A tiny loop that accepts commands: add, score, avg, top, quit.

import java.util.*;

public class Gradebook {
    private final Map<String, Student> byId = new HashMap<>();

    public void add(String id, String name) {
        byId.putIfAbsent(id, new Student(id, name));
    }

    public void score(String id, int s) {
        Student st = byId.get(id);
        if (st == null) { System.out.println("no such id"); return; }
        st.addScore(s);
    }

    public void avg(String id) {
        Student st = byId.get(id);
        System.out.println(st == null ? "no such id" : st.average());
    }

    public void top() {
        byId.values().stream()
            .max(Comparator.comparingDouble(Student::average))
            .ifPresent(st -> System.out.println(st.getId() + ": " + st.average()));
    }

    public static void main(String[] args) {
        Gradebook g = new Gradebook();
        Scanner sc = new Scanner(System.in);
        System.out.println("commands: add id name | score id n | avg id | top | quit");
        while (true) {
            System.out.print("> ");
            String cmd = sc.next();
            switch (cmd) {
                case "add" -> g.add(sc.next(), sc.next());
                case "score" -> g.score(sc.next(), sc.nextInt());
                case "avg" -> g.avg(sc.next());
                case "top" -> g.top();
                case "quit" -> { return; }
                default -> System.out.println("?");
            }
        }
    }
}

Try it: add students and scores, then check top.


15) Common Pitfalls

  • == vs equals: use equals for object content comparison (e.g., String), == for primitives and reference identity.
  • Integer division: cast to double if needed, e.g., (a + b) / 2.0.
  • Nulls: avoid returning null; prefer Optional or empty collections.
  • Mutability leaks: return unmodifiable views or copies, keep fields final when possible.
  • Concurrency: never share mutable state without synchronization; prefer immutable data and high‑level APIs.

16) Exercises

  • Basics: write a method that returns the factorial of n.
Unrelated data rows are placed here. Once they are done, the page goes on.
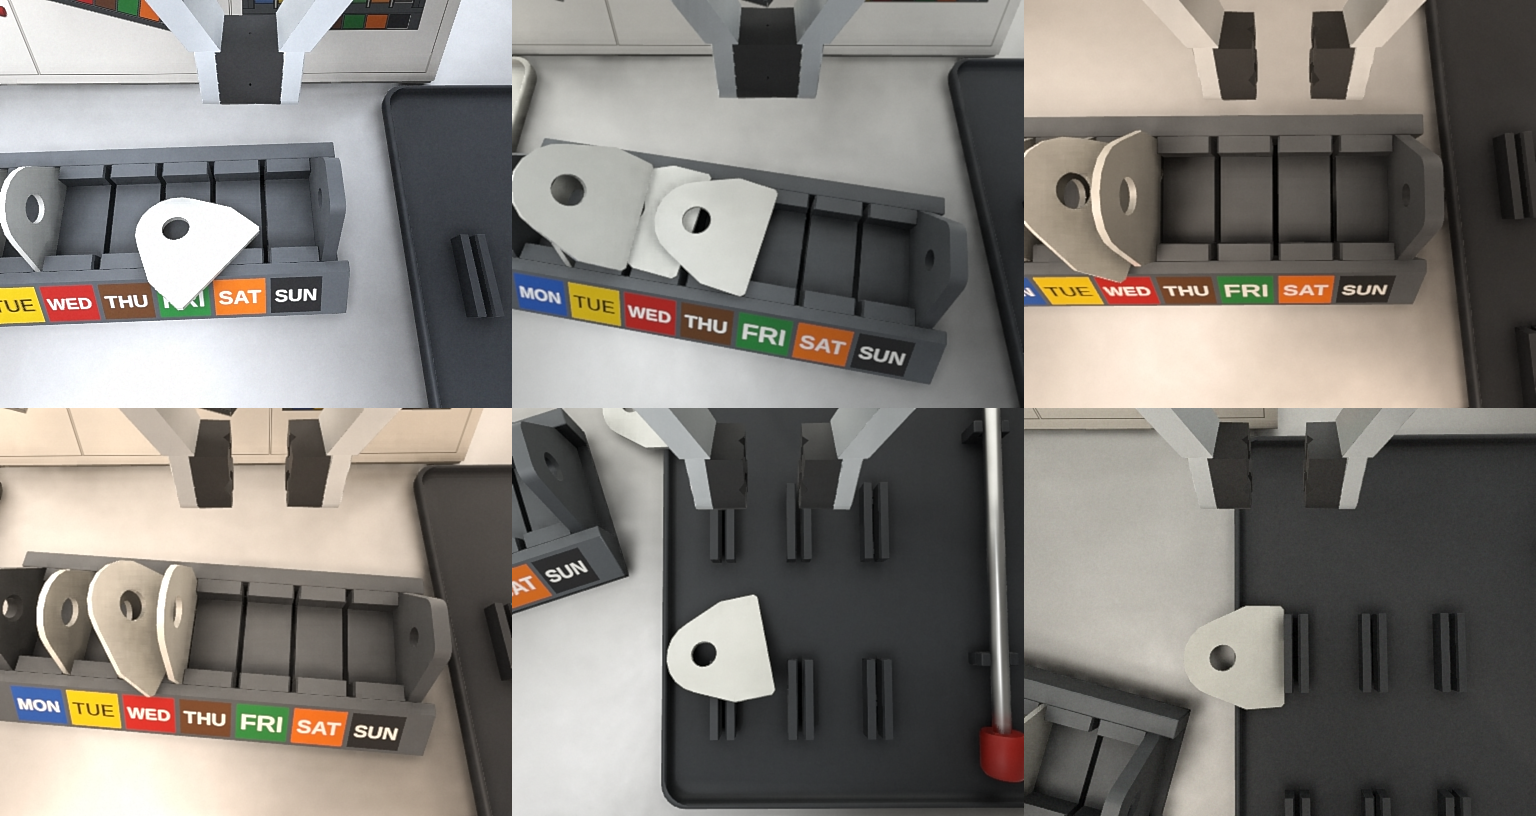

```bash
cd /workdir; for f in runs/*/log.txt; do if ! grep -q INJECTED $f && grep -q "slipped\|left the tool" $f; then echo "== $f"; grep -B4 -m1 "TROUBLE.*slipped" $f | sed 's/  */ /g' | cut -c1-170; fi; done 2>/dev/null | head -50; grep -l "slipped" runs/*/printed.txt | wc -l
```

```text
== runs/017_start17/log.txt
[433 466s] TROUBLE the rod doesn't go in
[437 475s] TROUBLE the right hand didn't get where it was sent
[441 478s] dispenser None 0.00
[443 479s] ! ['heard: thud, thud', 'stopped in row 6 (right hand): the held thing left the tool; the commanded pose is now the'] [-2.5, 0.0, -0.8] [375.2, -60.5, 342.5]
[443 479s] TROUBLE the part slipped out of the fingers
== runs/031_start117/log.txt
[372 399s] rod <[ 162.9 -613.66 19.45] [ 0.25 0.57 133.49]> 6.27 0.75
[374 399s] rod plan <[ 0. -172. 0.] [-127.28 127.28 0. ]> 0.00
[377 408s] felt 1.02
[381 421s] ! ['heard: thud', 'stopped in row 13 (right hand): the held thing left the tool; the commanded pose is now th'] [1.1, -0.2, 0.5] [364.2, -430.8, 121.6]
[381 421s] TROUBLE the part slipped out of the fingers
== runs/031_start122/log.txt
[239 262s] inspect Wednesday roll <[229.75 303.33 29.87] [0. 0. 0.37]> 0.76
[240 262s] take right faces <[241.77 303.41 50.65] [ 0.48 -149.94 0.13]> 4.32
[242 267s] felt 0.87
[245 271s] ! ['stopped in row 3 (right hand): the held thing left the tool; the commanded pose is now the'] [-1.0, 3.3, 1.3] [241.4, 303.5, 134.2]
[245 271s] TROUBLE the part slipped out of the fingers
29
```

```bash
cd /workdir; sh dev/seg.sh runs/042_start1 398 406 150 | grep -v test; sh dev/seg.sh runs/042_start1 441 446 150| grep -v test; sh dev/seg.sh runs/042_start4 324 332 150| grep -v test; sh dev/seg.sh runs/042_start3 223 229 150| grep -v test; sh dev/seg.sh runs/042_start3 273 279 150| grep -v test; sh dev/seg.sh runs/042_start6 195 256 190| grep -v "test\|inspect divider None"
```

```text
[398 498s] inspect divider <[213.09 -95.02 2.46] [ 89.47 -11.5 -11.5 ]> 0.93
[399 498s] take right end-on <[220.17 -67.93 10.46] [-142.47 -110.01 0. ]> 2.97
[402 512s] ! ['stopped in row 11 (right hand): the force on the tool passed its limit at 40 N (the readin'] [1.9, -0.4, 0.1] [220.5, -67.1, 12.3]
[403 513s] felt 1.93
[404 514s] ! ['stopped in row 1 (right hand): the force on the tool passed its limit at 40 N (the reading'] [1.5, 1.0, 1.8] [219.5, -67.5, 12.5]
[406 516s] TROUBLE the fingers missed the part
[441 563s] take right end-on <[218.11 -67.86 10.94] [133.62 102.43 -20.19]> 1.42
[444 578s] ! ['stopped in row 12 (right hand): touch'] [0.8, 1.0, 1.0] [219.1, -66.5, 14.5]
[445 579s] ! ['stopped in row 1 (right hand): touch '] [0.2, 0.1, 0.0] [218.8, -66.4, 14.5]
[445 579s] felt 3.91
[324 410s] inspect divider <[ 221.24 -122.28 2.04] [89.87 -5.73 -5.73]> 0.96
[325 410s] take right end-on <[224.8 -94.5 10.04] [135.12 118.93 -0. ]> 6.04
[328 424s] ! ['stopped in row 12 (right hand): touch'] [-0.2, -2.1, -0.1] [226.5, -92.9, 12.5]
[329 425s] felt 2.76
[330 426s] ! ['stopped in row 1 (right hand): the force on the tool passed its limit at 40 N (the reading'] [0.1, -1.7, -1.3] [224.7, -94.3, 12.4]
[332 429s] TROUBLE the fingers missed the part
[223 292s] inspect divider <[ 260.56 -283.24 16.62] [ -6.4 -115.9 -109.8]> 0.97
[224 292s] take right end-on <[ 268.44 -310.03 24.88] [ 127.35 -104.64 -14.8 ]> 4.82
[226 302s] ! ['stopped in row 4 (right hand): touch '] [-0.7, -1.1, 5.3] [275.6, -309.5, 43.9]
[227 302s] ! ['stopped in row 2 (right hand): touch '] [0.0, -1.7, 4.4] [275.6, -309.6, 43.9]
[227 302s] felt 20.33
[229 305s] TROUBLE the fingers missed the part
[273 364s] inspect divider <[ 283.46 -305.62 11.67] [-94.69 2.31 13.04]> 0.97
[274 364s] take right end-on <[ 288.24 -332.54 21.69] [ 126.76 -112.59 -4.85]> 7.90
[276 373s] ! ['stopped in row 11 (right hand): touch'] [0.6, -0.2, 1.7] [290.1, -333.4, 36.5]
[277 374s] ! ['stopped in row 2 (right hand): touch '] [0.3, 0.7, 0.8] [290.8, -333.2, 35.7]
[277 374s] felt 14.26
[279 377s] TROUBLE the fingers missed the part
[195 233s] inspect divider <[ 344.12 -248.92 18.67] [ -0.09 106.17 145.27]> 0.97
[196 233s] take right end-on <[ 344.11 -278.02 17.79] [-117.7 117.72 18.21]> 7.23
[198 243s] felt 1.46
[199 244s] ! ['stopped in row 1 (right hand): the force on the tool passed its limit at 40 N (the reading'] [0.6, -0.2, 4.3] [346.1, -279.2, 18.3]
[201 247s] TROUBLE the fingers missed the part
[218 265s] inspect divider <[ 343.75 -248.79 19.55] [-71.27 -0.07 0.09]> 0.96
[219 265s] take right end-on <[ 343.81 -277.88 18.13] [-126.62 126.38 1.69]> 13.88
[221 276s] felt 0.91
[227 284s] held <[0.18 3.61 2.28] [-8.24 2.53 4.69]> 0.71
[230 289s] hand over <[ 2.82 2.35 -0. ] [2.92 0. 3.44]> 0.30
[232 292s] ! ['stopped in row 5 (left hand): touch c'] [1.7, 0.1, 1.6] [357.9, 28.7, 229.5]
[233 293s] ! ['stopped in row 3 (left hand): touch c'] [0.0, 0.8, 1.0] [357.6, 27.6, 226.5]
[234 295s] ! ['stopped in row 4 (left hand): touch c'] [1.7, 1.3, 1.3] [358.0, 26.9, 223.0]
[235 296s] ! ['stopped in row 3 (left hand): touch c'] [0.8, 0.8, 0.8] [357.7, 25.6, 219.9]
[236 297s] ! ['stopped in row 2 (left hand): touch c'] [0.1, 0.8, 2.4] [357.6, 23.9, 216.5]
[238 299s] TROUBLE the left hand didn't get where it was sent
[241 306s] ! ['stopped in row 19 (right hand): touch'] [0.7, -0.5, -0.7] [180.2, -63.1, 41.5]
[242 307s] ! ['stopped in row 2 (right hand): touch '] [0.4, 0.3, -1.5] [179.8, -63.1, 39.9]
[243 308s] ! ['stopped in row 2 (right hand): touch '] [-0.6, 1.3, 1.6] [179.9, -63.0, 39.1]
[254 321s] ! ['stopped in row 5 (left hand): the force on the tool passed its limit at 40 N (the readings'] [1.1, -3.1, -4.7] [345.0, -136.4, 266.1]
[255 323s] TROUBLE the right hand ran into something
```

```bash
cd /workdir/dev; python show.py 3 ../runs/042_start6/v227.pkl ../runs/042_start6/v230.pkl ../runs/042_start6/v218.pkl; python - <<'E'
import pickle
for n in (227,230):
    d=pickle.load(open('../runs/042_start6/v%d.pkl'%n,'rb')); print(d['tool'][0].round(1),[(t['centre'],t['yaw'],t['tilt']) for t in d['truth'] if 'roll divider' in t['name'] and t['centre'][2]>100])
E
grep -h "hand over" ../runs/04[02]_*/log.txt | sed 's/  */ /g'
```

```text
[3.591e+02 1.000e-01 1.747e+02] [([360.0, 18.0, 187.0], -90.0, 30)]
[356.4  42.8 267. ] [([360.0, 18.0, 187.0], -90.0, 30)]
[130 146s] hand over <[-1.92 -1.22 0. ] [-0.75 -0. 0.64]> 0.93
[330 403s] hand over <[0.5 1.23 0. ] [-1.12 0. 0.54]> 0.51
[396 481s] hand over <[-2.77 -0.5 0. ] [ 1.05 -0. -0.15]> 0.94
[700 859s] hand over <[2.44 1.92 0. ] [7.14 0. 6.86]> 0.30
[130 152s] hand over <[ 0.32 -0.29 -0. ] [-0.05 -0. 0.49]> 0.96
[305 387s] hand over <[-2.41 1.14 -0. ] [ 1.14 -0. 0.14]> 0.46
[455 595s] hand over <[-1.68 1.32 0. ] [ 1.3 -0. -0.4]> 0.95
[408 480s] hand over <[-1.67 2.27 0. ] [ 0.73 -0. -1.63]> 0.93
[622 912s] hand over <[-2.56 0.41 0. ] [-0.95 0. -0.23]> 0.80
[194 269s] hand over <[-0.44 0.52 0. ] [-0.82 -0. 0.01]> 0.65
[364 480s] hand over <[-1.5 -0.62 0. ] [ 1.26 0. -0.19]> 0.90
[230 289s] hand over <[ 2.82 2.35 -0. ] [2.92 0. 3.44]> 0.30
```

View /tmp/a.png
Handle n < 0 with an exception.
  • Classes: extend Student to include Map<String,Integer> per‑course scores and compute per‑course averages.
  • Collections: read students.csv and build Map<String, List<Integer>> of scores by id.
  • Streams: given a list of students, produce the top 3 by average and print names.
  • Exceptions: create InvalidGradeException and use it when adding out‑of‑range grades.
  • Concurrency: run 4 tasks that each sleep a random time and return a number; sum results with CompletableFuture.allOf.
  • Testing: add tests for edge cases (empty scores, one score, very large inputs).

17) Next Steps

  • Learn about records (concise immutable data carriers), enums, and sealed classes.
  • Explore the Java Module System for larger apps.
  • Practice with a web stack: Spring Boot or a lightweight HTTP server.
  • Read Effective Java (Joshua Bloch) and Java Language Specification sections as you advance.

Keep building small programs, write tests, and refactor often. Happy coding!